With the win, Harvard (17-8, 7-0 Ivy) secured not only the Ivy title and accompanying automatic NCAA Tournament berth, but also an undefeated conference campaign. In the process, the Crimson dealt the Bears (20-4, 6-1) their first league loss and denied them their second straight Ivy crown.
“There could not have been a better match to cap off my four great years at Harvard,” Choo said.
Choo added a doubles victory to his singles triumph to help the red-hot Crimson to its 10th straight victory, as it pounded the Bears to clinch its 12th Ivy championship in the last 15 years.
Harvard won the title—its 26th overall—on a beautiful afternoon featuring several exciting, seesaw matches that made seizing momentum crucial.
At first doubles, the newly-formed pair of junior co-captain David Lingman and sophomore Jonathan Chu crushed its opponents 8-1 using spectacular volleys and passing shots. The extroverted Lingman and Chu were constantly fired up, interacting vocally with each other and the crowd after their numerous winners.
Displaying a completely contrasting style of play, Choo and junior Cliff Nguyen won 8-3 at No. 3 by playing calmly and efficiently and forcing their opponents into numerous mistakes. As a testament to their ability to stay cool under pressure, Choo and Nguyen were not rattled when their opponents saved multiple match points and won two consecutive games to make the score 7-3. Instead, the pair remained focused and closed out the match to give Harvard the doubles point.
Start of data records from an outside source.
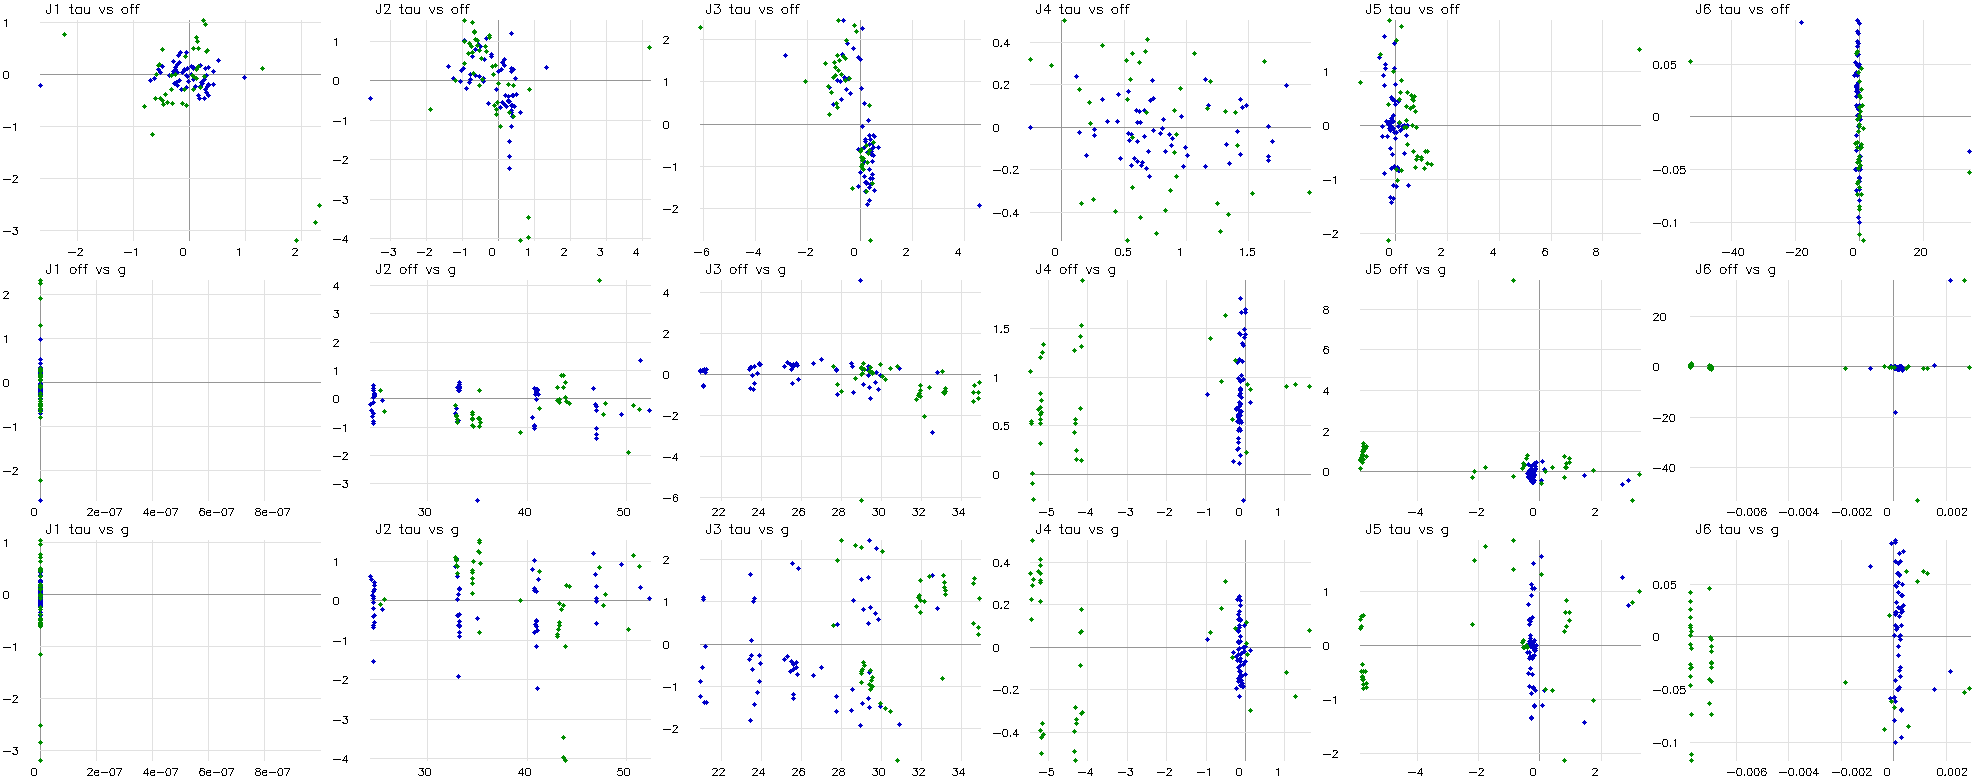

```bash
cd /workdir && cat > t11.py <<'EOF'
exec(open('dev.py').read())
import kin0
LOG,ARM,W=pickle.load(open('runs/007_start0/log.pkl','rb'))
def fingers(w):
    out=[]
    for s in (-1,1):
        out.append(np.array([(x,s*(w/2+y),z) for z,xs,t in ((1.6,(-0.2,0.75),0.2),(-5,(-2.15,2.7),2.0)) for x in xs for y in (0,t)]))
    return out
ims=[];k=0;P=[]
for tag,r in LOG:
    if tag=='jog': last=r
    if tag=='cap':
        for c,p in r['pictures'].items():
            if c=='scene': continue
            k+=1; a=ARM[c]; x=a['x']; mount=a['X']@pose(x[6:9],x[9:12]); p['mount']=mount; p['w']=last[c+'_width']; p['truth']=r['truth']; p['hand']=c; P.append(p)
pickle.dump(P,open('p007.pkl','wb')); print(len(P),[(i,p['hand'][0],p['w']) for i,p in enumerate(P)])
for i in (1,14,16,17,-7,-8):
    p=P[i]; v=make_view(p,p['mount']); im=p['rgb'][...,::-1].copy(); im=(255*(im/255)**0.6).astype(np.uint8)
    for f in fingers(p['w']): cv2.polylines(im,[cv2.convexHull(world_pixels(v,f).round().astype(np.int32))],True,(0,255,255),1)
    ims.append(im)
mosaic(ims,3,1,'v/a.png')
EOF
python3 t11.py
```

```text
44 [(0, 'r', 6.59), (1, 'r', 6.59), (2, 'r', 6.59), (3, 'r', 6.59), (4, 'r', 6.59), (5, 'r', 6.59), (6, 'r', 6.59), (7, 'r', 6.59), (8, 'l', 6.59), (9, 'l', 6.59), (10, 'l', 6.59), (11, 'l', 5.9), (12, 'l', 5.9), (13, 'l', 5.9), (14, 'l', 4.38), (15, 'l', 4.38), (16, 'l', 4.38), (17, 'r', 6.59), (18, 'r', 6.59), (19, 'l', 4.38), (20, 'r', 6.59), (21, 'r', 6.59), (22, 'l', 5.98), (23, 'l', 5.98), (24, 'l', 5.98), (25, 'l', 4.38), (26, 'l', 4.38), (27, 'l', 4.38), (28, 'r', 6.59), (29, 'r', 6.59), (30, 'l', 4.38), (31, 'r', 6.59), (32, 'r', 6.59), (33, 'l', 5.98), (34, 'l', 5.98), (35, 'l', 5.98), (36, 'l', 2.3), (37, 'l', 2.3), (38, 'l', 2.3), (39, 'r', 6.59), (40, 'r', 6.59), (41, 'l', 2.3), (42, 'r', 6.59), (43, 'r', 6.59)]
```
But the Crimson quickly unsettled its fans, dropping the opening set in three of the six singles matches and later falling behind in the other three.
Choo, playing at No. 6, trailed 1-5, 30-40 in the first set before checking the scoreboard to see how his teammates were faring.
“As I looked up at the scores and saw that we were down in several matches, I became more determined and focused on winning each individual point,” Choo said.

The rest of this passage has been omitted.